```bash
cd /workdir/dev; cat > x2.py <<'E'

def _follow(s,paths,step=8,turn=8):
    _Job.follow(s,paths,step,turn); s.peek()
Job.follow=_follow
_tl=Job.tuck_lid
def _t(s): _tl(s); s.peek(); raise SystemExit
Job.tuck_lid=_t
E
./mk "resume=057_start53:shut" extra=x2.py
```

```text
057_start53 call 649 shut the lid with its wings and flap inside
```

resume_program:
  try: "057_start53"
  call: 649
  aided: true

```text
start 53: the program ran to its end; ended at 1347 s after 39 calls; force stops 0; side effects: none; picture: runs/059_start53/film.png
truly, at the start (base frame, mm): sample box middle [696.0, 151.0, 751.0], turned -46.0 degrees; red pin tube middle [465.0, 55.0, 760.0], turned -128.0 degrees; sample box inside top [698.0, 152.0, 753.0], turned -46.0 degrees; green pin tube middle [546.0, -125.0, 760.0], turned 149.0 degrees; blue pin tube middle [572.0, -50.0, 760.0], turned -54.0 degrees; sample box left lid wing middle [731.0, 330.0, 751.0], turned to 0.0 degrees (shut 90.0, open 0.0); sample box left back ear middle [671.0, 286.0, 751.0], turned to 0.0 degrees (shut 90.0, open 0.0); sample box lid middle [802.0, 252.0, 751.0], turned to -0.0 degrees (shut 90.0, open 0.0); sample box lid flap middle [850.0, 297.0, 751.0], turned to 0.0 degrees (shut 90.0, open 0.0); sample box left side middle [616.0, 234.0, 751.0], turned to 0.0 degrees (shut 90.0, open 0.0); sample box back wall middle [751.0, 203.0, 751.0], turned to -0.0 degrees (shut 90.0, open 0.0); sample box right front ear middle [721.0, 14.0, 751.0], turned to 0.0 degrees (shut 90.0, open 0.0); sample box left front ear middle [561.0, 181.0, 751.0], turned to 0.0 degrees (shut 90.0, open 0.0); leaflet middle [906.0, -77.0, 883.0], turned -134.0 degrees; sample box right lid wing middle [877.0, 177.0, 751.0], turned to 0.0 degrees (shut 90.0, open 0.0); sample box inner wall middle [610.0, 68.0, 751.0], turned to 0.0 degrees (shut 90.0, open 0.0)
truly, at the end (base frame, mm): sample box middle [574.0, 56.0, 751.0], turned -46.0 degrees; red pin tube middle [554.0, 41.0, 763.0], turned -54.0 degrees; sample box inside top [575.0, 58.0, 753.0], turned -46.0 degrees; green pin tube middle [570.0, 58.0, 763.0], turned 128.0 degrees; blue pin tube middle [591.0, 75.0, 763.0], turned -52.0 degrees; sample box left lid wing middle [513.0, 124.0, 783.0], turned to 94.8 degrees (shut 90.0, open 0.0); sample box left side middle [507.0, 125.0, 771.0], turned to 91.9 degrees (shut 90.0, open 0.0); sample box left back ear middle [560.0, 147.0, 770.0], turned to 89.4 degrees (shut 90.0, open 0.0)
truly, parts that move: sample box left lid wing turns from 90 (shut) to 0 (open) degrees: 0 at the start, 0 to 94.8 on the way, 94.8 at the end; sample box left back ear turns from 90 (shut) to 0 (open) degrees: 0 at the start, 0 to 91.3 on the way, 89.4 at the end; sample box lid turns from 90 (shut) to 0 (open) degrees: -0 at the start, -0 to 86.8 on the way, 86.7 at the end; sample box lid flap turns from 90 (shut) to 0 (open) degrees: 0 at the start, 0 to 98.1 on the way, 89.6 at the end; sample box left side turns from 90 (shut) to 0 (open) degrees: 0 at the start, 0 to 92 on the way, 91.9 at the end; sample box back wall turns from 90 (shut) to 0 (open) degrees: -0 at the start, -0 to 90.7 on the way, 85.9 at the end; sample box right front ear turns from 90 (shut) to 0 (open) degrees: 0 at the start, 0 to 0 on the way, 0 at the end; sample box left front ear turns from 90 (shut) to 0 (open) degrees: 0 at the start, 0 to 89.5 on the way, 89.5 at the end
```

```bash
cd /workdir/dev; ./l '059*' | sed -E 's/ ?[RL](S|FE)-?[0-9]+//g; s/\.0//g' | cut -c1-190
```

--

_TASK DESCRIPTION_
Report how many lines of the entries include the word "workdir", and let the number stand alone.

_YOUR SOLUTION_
2